26 de Março de 2026, 21:27

A segurança da Mega-Sena é um pilar fundamental para garantir a credibilidade das loterias no Brasil, utilizando protocolos rigorosos de fiscalização. Desde a pesagem milimétrica das dezenas até o uso de globos eletrônicos modernos, cada etapa é monitorada para evitar manipulações. Entender esse processo tecnológico ajuda a compreender como a transparência é mantida em cada concurso da Caixa.

Como funciona a segurança da Mega-Sena nos bastidores?

Para assegurar a total idoneidade, o processo de sorteio começa muito antes do giro do globo, conforme detalhado em um relatório oficial da Caixa Notícias. O protocolo envolve a conferência técnica de todos os equipamentos por auditores independentes e representantes populares presentes no local do evento.
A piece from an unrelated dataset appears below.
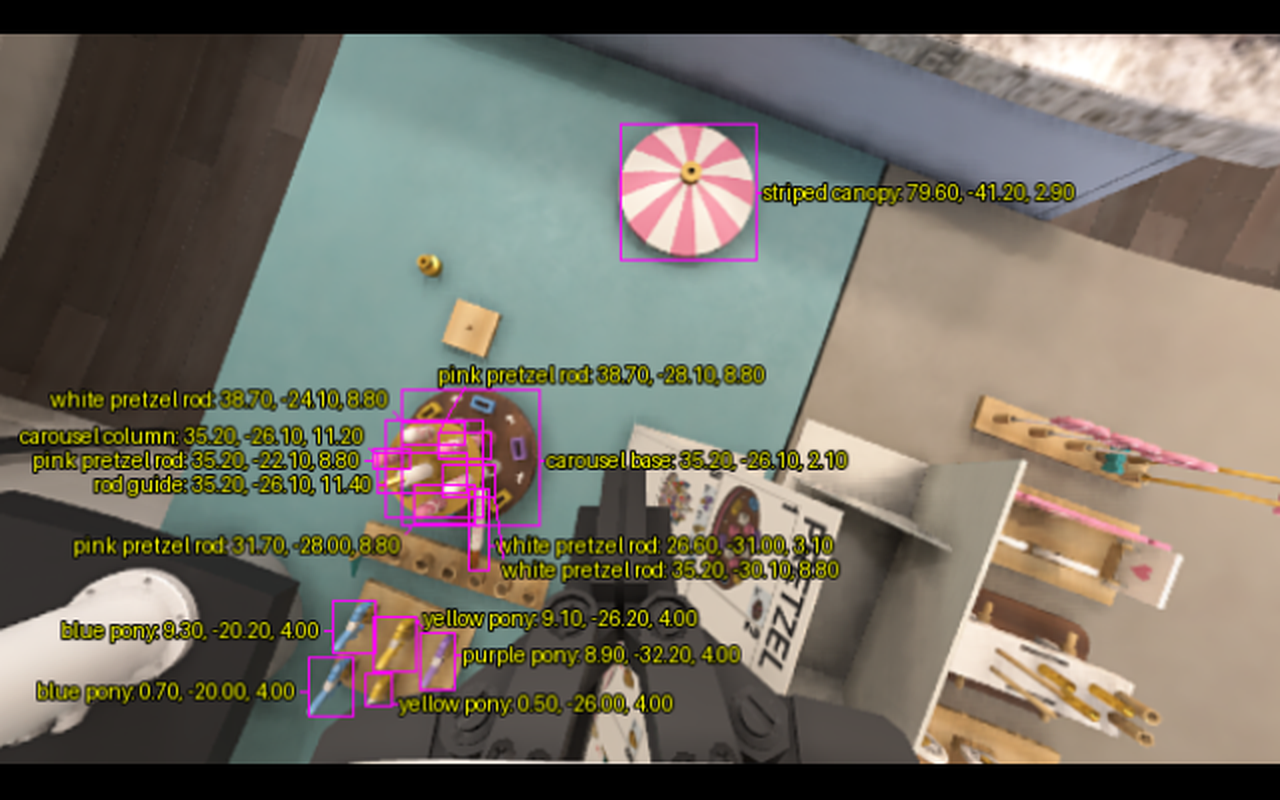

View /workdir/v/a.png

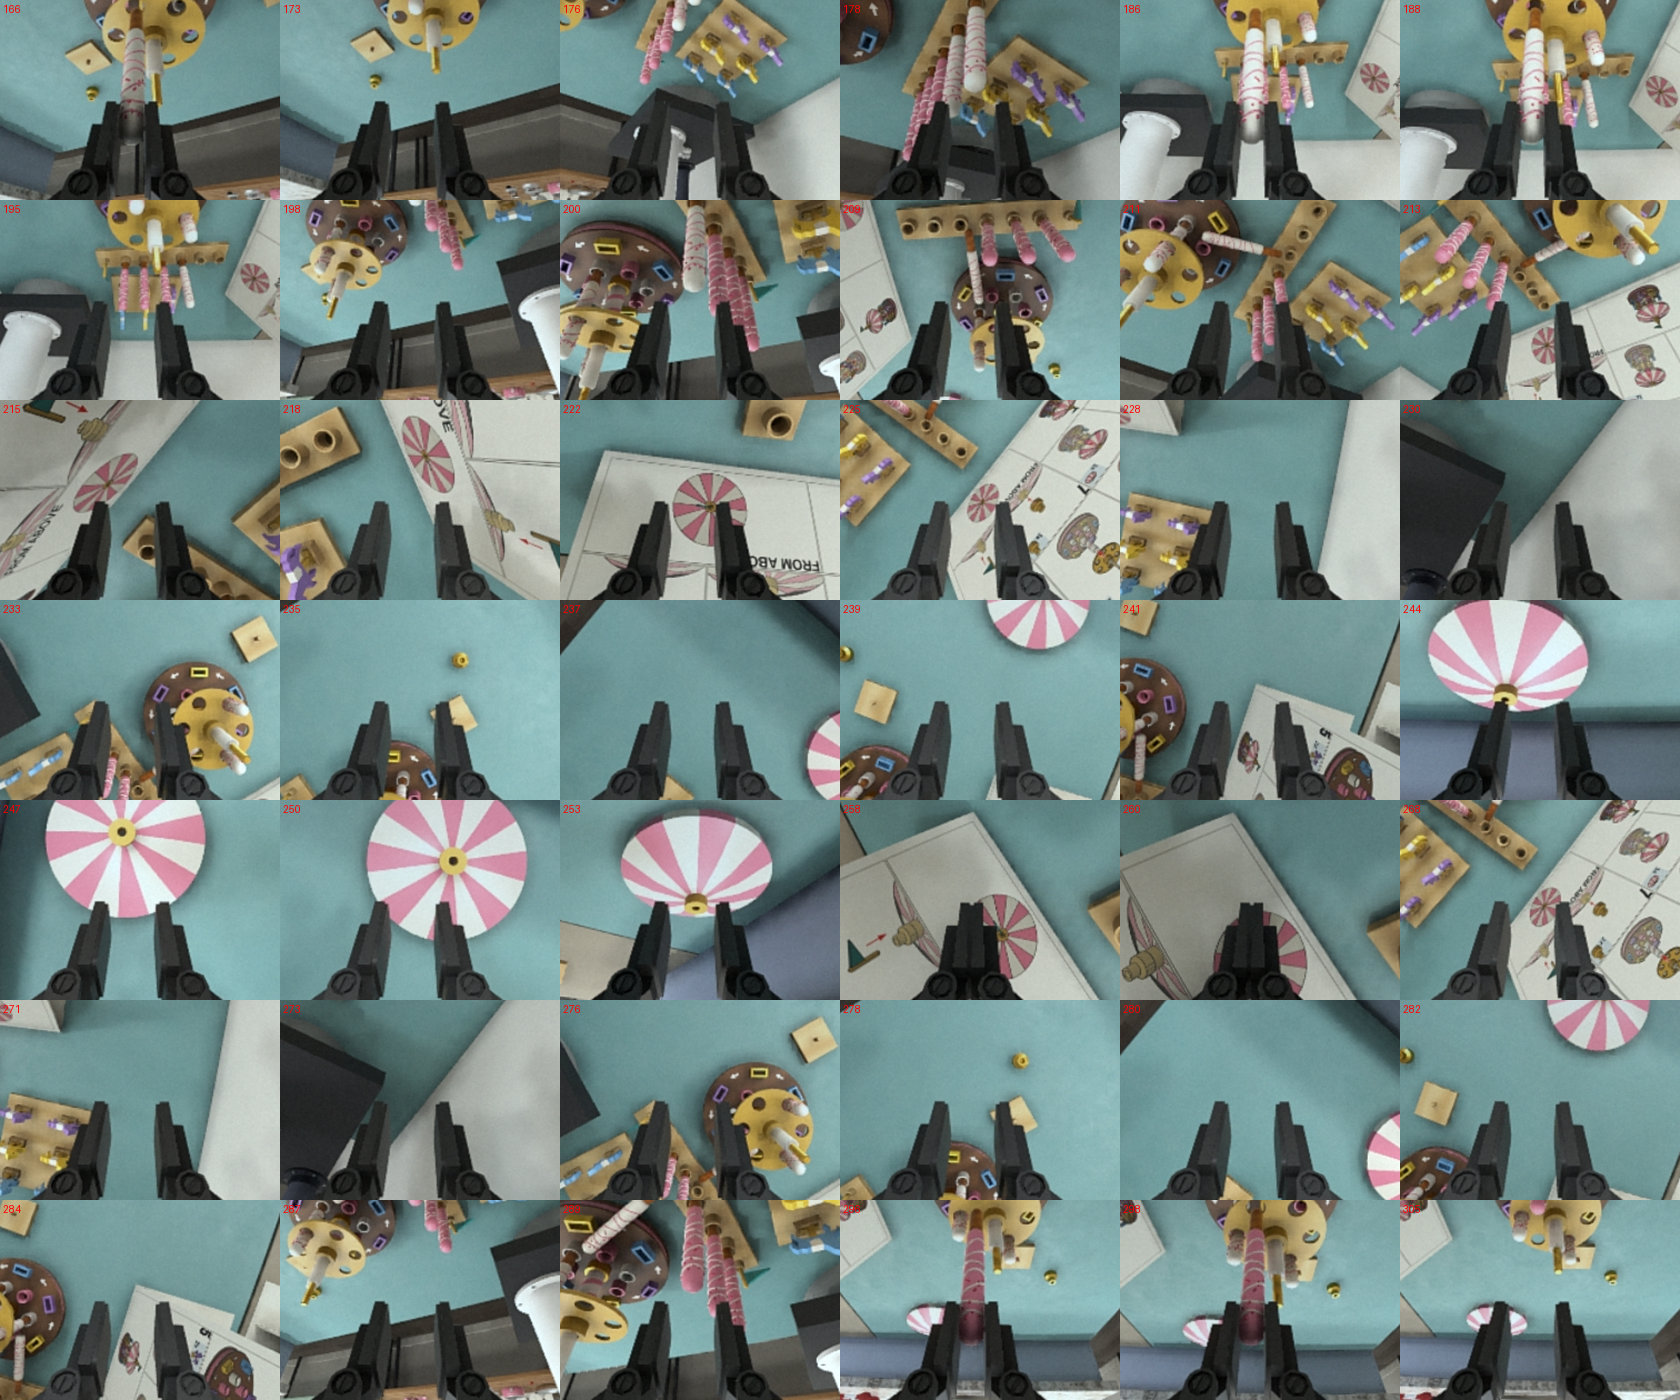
A transparência é a palavra de ordem, com câmeras de alta definição registrando cada movimento das maletas lacradas que contêm as bolinhas numeradas. Todo esse ecossistema foi desenhado para que o fator sorte seja o único determinante do resultado final, eliminando variáveis humanas.

🔍 Auditoria Popular: Cidadãos comuns validam a abertura das maletas e conferem os lacres de segurança presencialmente.

⚖️ Pesagem das Bolinhas: As dezenas são pesadas em balanças analíticas para garantir que possuam massa e densidade idênticas.

🎰 Acionamento Eletrônico: Os globos são ativados por comandos eletrônicos seguros, garantindo a captura aleatória das bolas.

Quais são os equipamentos de alta precisão utilizados?

Os globos utilizados nos sorteios são fabricados com policarbonato de alta resistência, um material que impede interferências magnéticas ou físicas durante a rotação. Além disso, as balanças analíticas utilizadas na conferência possuem sensibilidade de miligramas, garantindo que não haja desvios estatísticos.

Esses dispositivos passam por manutenções preventivas e certificações rigorosas que atestam sua funcionalidade técnica impecável. A tecnologia de ponta é aliada à mecânica clássica para eliminar qualquer possibilidade de erro humano ou tecnológico proposital durante a extração.

  • Balanças de precisão certificadas por órgãos técnicos.
  • Globos em policarbonato transparente e material antiestático.
  • Maletas de transporte com lacres numerados e invioláveis.
  • Ambiente de sorteio monitorado por circuito fechado de TV.
A tecnologia de segurança que protege o sorteio da Mega Sena contra qualquer tipo de fraude
Globos de policarbonato e balanças de miligramas asseguram total precisão técnica – Imagem criada por inteligência artificial (ChatGPT / Olhar Digital)

Qual é o papel da auditoria externa nos sorteios?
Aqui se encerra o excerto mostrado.